According to chief executive Mr Barry Murphy, a former head of the National Software Directorate, a Lehmann Brothers report recently ranked Openet among the top players in its sector.

The company hopes the flagship deal with AT&T will help propel it to market-leader status in the next two years.

"Certainly we're building the company with an IPO in mind," Mr Murphy says. Such a move is likely within the next 12 months.

He refers to Openet as "an experienced start-up" because it was assembled with a management team of software and telecommunications industry veterans. "All senior management was selected in advance," he says. The company, founded and chaired by Mr Declan Conway, has kept a low profile since its launch in July 1999, although it had a product engineered by September of that year and its first customer in October.

In December 1999, Openet received £2 million in seed funding from Cross Atlantic Channel Partners and last year the company provided the billing system for Esat Business. But Mr Murphy says Openet's market is primarily Europe, the largest telecommunications market, and the United States - the Republic has few potential customers of the right size. Asia, a developing market, is expected to make up 20 per cent of Openet's revenue within a few years.

He also recognises that mediation software has, to date, not been one of the more high-profile software sectors.

"This was the most unsexy part of telecommunications for a long time," he says. However, convergent mediation is one of the fastest-growing areas. Analysts predict it will be a $4 billion to $5 billion market by 2003 as operators watch voice revenue decline and hurry to offer new data services.

Openet's software lets operators quickly add in, and start billing for, new services.
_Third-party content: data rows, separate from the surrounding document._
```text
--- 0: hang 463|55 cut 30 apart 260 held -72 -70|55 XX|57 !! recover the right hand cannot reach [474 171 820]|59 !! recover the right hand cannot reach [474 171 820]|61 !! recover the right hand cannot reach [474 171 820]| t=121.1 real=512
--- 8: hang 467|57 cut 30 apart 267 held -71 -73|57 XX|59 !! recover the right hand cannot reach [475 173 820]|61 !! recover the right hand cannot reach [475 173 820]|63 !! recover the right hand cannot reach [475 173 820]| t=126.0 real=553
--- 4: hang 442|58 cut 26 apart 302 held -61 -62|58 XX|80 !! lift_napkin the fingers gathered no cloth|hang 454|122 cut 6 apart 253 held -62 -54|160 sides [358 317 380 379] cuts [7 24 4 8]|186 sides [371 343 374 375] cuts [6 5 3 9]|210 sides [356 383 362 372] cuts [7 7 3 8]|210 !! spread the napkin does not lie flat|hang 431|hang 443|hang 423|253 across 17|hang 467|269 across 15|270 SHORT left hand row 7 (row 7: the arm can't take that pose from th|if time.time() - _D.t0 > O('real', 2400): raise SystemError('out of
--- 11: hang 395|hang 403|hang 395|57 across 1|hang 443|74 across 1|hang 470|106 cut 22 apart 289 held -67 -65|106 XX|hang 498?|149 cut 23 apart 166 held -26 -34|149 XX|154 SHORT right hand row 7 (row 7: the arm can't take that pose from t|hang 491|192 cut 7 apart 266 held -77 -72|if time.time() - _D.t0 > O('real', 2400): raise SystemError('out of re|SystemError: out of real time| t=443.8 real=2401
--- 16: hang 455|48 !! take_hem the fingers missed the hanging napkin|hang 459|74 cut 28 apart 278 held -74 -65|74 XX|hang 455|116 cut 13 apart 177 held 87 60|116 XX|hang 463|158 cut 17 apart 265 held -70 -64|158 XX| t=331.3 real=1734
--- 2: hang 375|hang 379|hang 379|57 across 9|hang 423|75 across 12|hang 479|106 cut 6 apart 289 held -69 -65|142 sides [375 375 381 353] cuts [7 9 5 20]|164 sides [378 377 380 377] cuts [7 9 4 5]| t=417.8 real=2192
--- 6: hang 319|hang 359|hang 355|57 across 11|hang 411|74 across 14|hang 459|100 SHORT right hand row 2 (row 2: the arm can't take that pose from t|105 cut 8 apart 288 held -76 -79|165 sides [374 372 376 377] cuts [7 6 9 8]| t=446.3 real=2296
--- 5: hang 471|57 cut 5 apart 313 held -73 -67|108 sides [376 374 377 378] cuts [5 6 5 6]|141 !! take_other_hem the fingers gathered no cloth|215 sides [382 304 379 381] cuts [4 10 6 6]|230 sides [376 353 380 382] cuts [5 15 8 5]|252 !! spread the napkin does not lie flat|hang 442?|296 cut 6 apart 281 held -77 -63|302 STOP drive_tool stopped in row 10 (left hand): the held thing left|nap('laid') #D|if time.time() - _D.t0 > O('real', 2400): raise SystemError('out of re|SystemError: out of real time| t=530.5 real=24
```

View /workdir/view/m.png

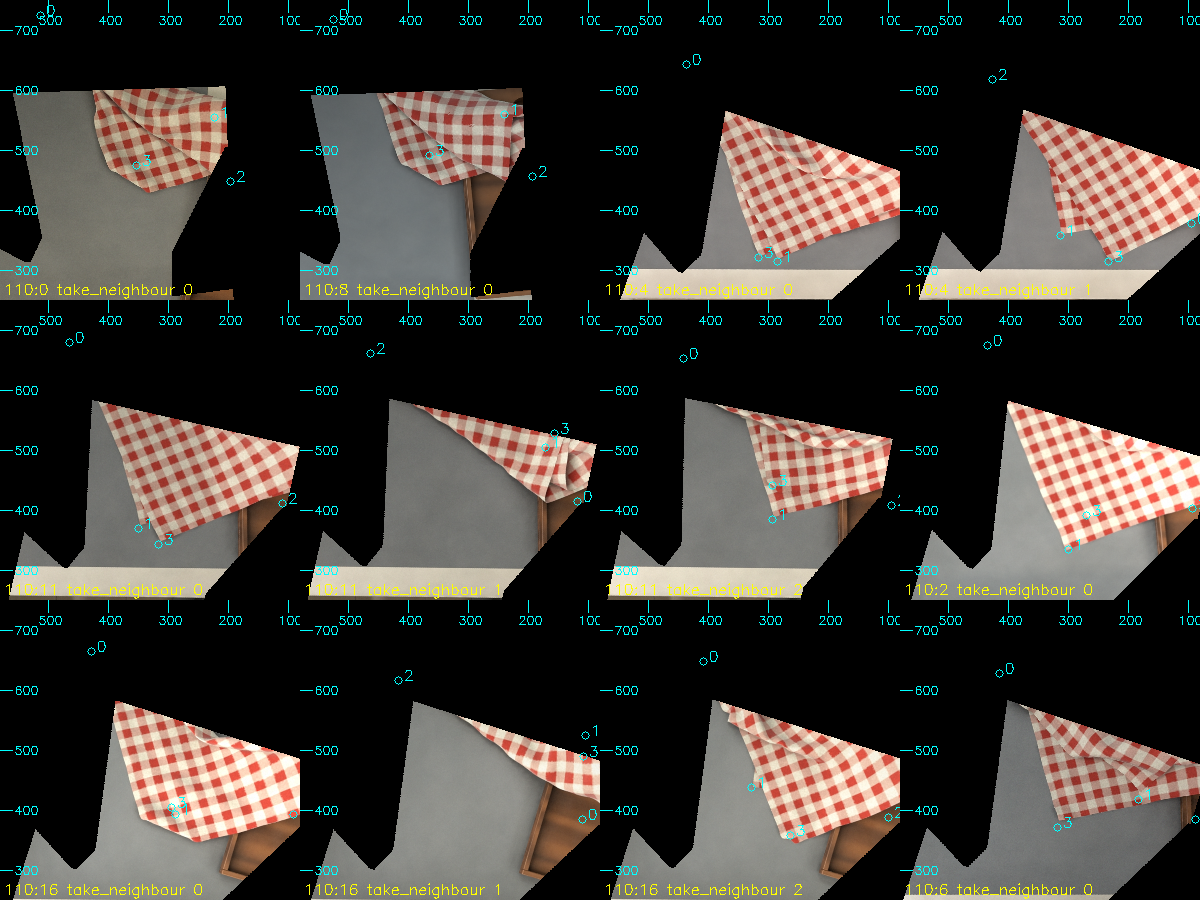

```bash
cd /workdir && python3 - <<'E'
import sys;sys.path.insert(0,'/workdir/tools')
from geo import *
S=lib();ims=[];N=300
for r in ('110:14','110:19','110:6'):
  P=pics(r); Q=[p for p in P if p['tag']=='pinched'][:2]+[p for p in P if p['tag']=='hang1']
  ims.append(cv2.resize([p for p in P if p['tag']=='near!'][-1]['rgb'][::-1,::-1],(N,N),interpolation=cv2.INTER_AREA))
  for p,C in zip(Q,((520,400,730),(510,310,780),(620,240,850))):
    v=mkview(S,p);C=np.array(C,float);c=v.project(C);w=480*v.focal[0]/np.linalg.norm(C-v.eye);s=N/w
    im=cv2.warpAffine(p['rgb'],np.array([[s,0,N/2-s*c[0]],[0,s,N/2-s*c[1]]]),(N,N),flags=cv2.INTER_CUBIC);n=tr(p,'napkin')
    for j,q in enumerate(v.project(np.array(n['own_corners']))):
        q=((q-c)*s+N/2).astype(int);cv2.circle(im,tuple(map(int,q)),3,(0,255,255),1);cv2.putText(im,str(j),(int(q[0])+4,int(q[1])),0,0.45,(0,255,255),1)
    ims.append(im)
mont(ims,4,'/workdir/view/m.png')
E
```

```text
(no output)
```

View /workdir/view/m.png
Because it serves as a layer between the network and the customer, FusionWorks also captures data about how networks are being used, which can assist customer relationship management or the development of new service offerings.

"The bane of a telco's life is they want to introduce a new service and the IT department says it will be six to nine months, while their competitor is making hay with the same product," says Mr Murphy. As networks progress from old-style circuits towards moving information using Internet protocol (IP) via small, efficient "packets" that scatter across networks and reassemble at their destination, data analysis will also become a vital part of network management.

"The data's not contained in one place like a [circuit] switch, where you can grab it. It's spread through the network", requiring software that can find and interpret it, says Mr Murphy.

The company has won clients such as telecommunications operator GTS, but the AT&T contract, expected to be worth eight figures over three years, marks Openet as a serious player to the world market.

Openet's software will replace the existing system AT&T uses for managing its wireless services, which have some 12 million subscribers.

The company got the contract after going through an extensive due-diligence process, which narrowed the prospective field from an initial shortlist of eight companies down to four. The competitors were then given two weeks in which to come up with solutions for 30 potential network scenarios. During each company's presentation, engineers had an additional scenario thrown at them, says Mr Murphy.

Openet was the only company to successfully handle all 30 scenarios and resolved the on-the-fly scenario in under 30 minutes, he says.

"We were the smallest company, and the only European-based company," he said, still sounding slightly incredulous with the win.

"I suppose in our hearts and souls, we didn't expect to have a customer this large so quickly."

Openet has 80 employees - double last year - and expects to have 280, with 200 in Dublin, by the end of 2001. About 40 will be based in Hungary - all engineers who can roll out the product for customers - and the remainder will be in the US, where Openet has a San Francisco office.

Mr Murphy says Openet decided on the Hungarian operation because of the shortage of engineers in the Republic and the "can do" attitude of the Hungarians. Research and development will remain here.

Mr Murphy was previously head of the National Software Directorate for five years and chief executive of high-tech investment firm the Cullinane Group.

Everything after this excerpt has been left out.